Getting people in and out is a pain in the ass and you need to waste tons of space for elevators.
Getting clean water in and sewage out is tricky and expensive due to hydrostatic pressure. The pumps and pressure relief valves you need for that are once again a waste of space and energy.
Every single pump and pressure relief valve is also a possible point of failure in the system.
Also most of these "biggest skyscraper known to man" projects often end up half empty because nobody wants to live there.

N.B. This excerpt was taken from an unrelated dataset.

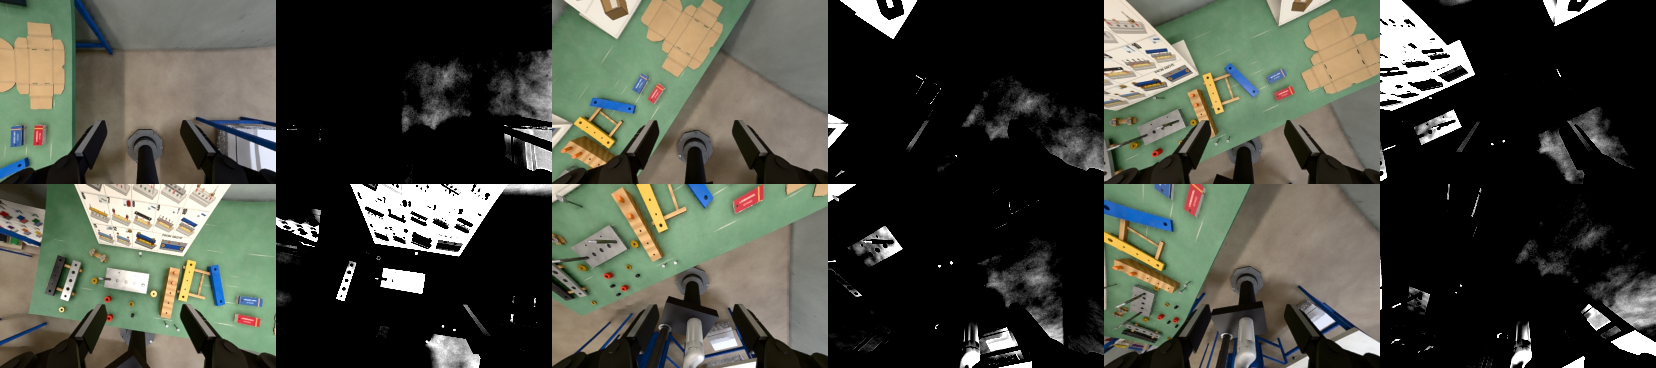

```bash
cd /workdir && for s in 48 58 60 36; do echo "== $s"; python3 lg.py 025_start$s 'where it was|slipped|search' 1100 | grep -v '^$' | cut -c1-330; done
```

Most of these problems apply to tower arcologies just as much as they apply to skyscrapers. Also if that one large building fails for some reason (natural disaster, or just deterioration over time), then you'll have to replace the entire thing, which would be incredibly inconvenient. Compare that to a densely populated city, where you just regularly demolish old buildings and replace them with new ones, thus keeping the city as a whole alive and running.
If your goal is to contain mankind into dense centers of civilization, then you don't even need arcologies either. If you just copy-pasted manhattan, for example, you could fit 9 billion people into an area of about half the size of texas. Surely that's sufficient for your purposes?
Building ridiculously tall buildings is only done to flex on your fellow billionaire CEOs, it serves no practical purpose.